Similar to other forms of severe viral pneumonia, excessive immune response is an important pathophysiology that aggravates COVID-19 [31]. Therefore, steroids with strong anti-inflammatory and immunosuppressive effects have been suggested as one of the treatments for severe COVID-19.

1) Clinical data

Currently, there are no clinical data on the treatment of children and adolescents with COVID-19 using corticosteroids only. However, several RCTs involving adults showed that systemic corticosteroid therapy improved clinical outcomes and reduced mortality in hospitalized COVID-19 patients requiring supplemental oxygen therapy [32-37]. The RECOVERY trial is the largest multicenter, open-label RCT of dexamethasone in hospitalized patients with COVID-19 in the United Kingdom. A total of 6,425 patients underwent randomization; 2,104 received dexamethasone 6 mg intravenously or orally once daily plus standard care for up to 10 days or until discharge and 4,321 received standard care only [36]. The overall mortality rate at day 28 was 22.9% in the dexamethasone group and 25.7% in the standard care group (age-adjusted rate ratio, 0.83; 95% CI, 0.75–0.93; P<0.001). In patients with severe COVID-19 who required supplemental oxygen, dexamethasone reduce mortality at day 28, with greatest benefit in those with mechanical ventilation at randomization: patients requiring mechanical ventilation or ECMO at randomization, 29.3% in the dexamethasone group versus 41.4% in the standard care group (rate ratio, 0.64; 95% CI, 0.51–0.81); patients requiring supplemental oxygen but not mechanical ventilation at randomization, 23.3% in the dexamethasone group versus 26.2% in the standard care group (rate ratio, 0.82; 95% CI, 0.72–0.94). However, no survival benefit of dexamethasone who did not require supplemental oxygen at baseline (17.8% in the dexamethasone group vs. 14.0 % in the standard care group; rate ratio, 1.19; 95% CI, 0.92–1.55).
In the CoDEX (COVID-19-associated ARDS treated with DEXamethasone) trial, a multicenter, open-label RCT of dexamethasone in patients with acute respiratory distress syndrome (ARDS) in Brazil, patients who received mechanical ventilation within 48 hours of meeting criteria for moderate to severe ARDS were randomized to the dexamethasone group (20 mg intravenously daily for 5 days, then 10 mg for 5 days or until intensive care unit discharge; 151 patients) or the standard care group (148 patients) [35]. Although the CoDEX trial was early terminated after the release of data from the Randomized Evaluation of COVID-19 Therapy (RECOVERY) trial, the mean number of days alive and free from mechanical ventilation by day 28 was significantly longer in the dexamethasone group (6.6 days in the dexamethasone group vs. 4.0 days in standard care group; P=0.04). Several RCTs of hydrocortisone [32] or methylprednisolone [37] in patients with severe COVID-19 showed the clinical benefits in the treatment failure or mortality rate. However, there were insufficient data to evaluate the efficacy of hydrocortisone and methylprednisolone because enrollment stopped after release of data from the RECOVERY trial.

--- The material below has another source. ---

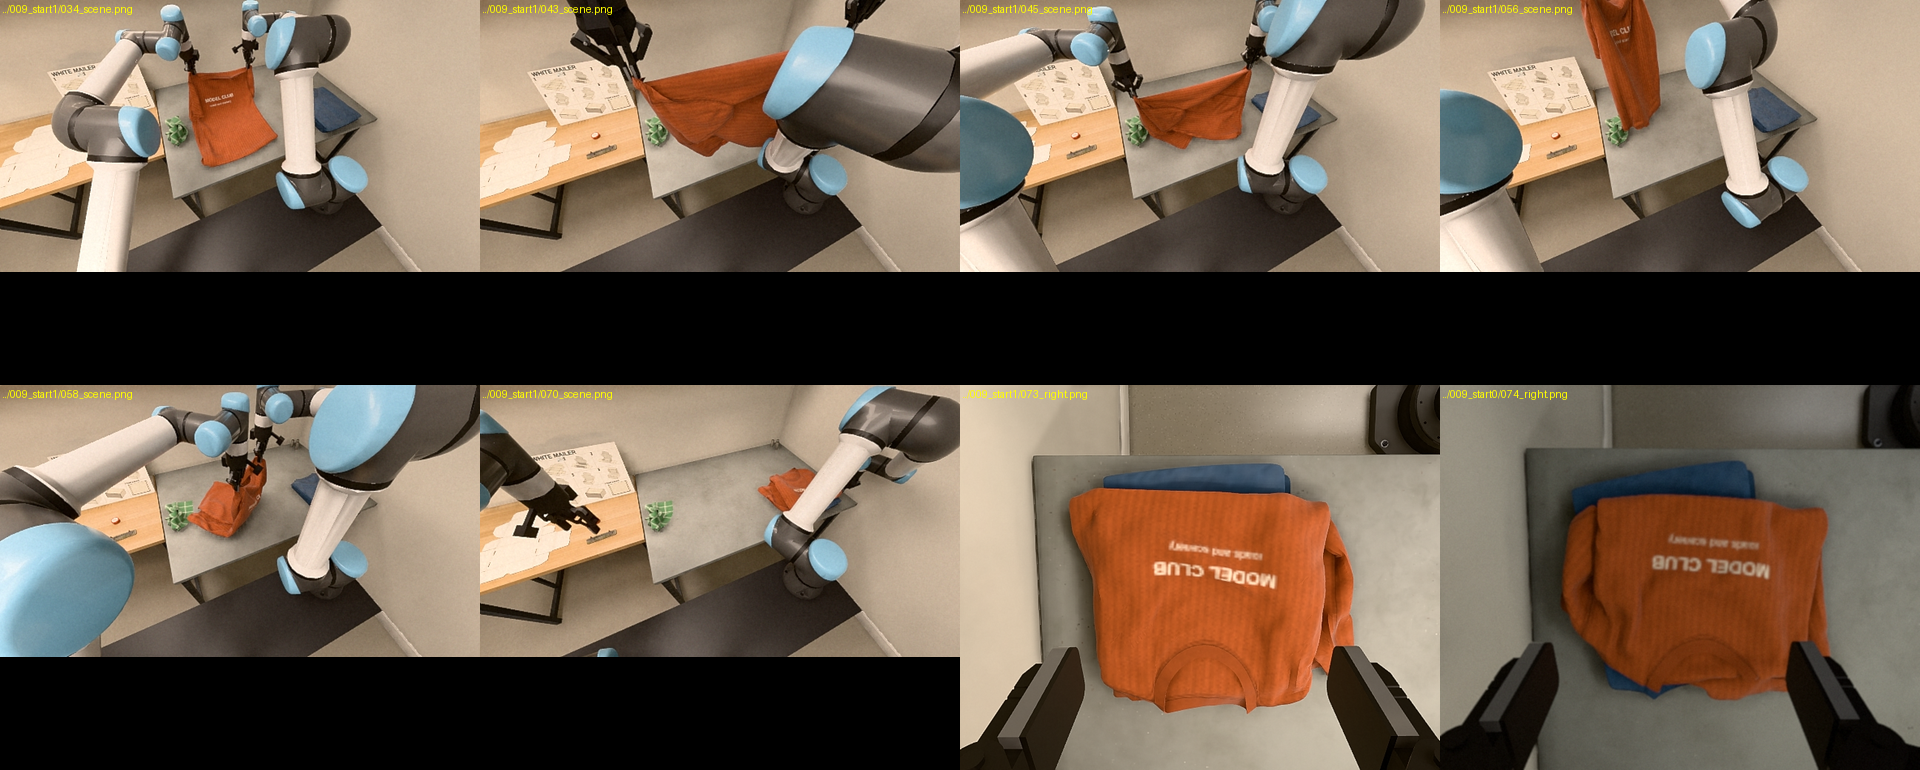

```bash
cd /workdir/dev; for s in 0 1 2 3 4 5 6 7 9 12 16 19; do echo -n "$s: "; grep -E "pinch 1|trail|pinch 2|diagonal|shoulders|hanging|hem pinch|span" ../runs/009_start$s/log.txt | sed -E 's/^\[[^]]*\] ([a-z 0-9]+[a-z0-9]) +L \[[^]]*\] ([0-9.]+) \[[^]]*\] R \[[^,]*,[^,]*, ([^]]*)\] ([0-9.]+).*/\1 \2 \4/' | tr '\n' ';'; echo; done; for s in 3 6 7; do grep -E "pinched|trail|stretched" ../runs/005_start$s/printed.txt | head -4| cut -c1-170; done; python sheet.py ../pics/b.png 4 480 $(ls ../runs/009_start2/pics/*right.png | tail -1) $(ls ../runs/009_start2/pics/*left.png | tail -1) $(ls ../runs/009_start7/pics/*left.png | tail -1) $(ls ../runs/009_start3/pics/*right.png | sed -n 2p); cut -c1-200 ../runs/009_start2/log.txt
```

2) Recommendations in the guidelines of other countries and international organizations

The WHO, IDSA, NIH, NICE, and Australian guidelines strongly recommend the use of corticosteroids in adult patients with severe and critical COVID-19 who require supplemental oxygen [7-10,20]. However, the use of corticosteroids is not recommended for patients with nonsevere COVID-19.
Although there is a lack of evidence for the use of corticosteroids in children and adolescents with severe COVID-19, several guidelines recommend the use of corticosteroids in pediatric patients with severe or critical COVID-19 based on clinical data from adult patients. The NIH guidelines recommend using dexamethasone for hospitalized children who require high-flow oxygen therapy, noninvasive ventilation, invasive mechanical ventilation, or ECMO [22]. The Australian guidelines recommend using dexamethasone daily intravenously or orally for up to 10 days (or acceptable alternative regimen) in children and adolescents with COVID-19 who are receiving oxygen including those requiring mechanical ventilation (conditional recommendation) [1].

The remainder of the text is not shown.